View Single Post
  #286   Report Post  
Capitol
 
Posts: n/a
Default



Andy Hall wrote:
On Mon, 11 Jul 2005 21:22:10 +0100, Capitol
wrote:



Andy Hall wrote:


Taxation in the U.S. is also much lower at around 25% vs. 35% in the
UK and even more elsewhere in Europe.


Are you sure about these figures? The Adam Smith institute quotes 38.5%
for the UK for 2005/5. I agree that the EU is higher.
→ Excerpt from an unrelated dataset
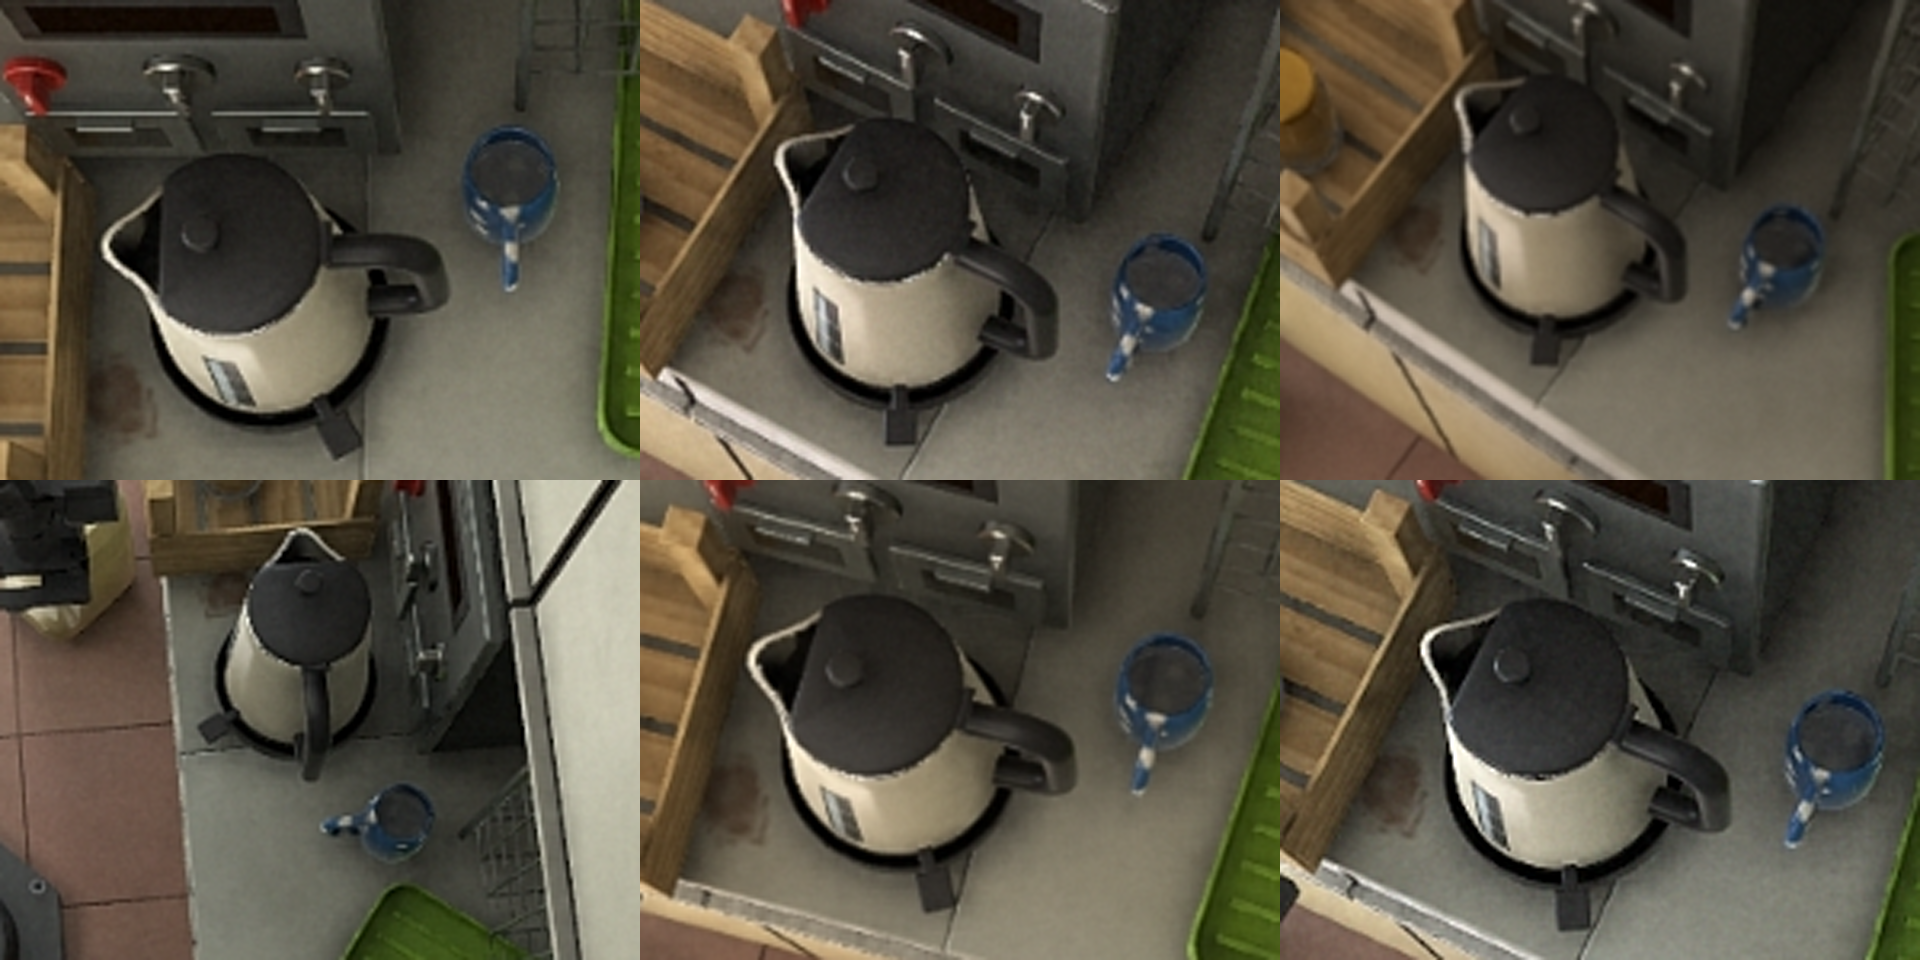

The US is more
difficult, as some states have state and federal income tax and various
rates of sales and property taxes, so it can depend very much on where
you live.

Regards
Capitol



This is an averaged figure, and I appreciate that the exact numbers in
the U.S. vary from state to state depending on the levels of sales,
property, local income and corporate tax.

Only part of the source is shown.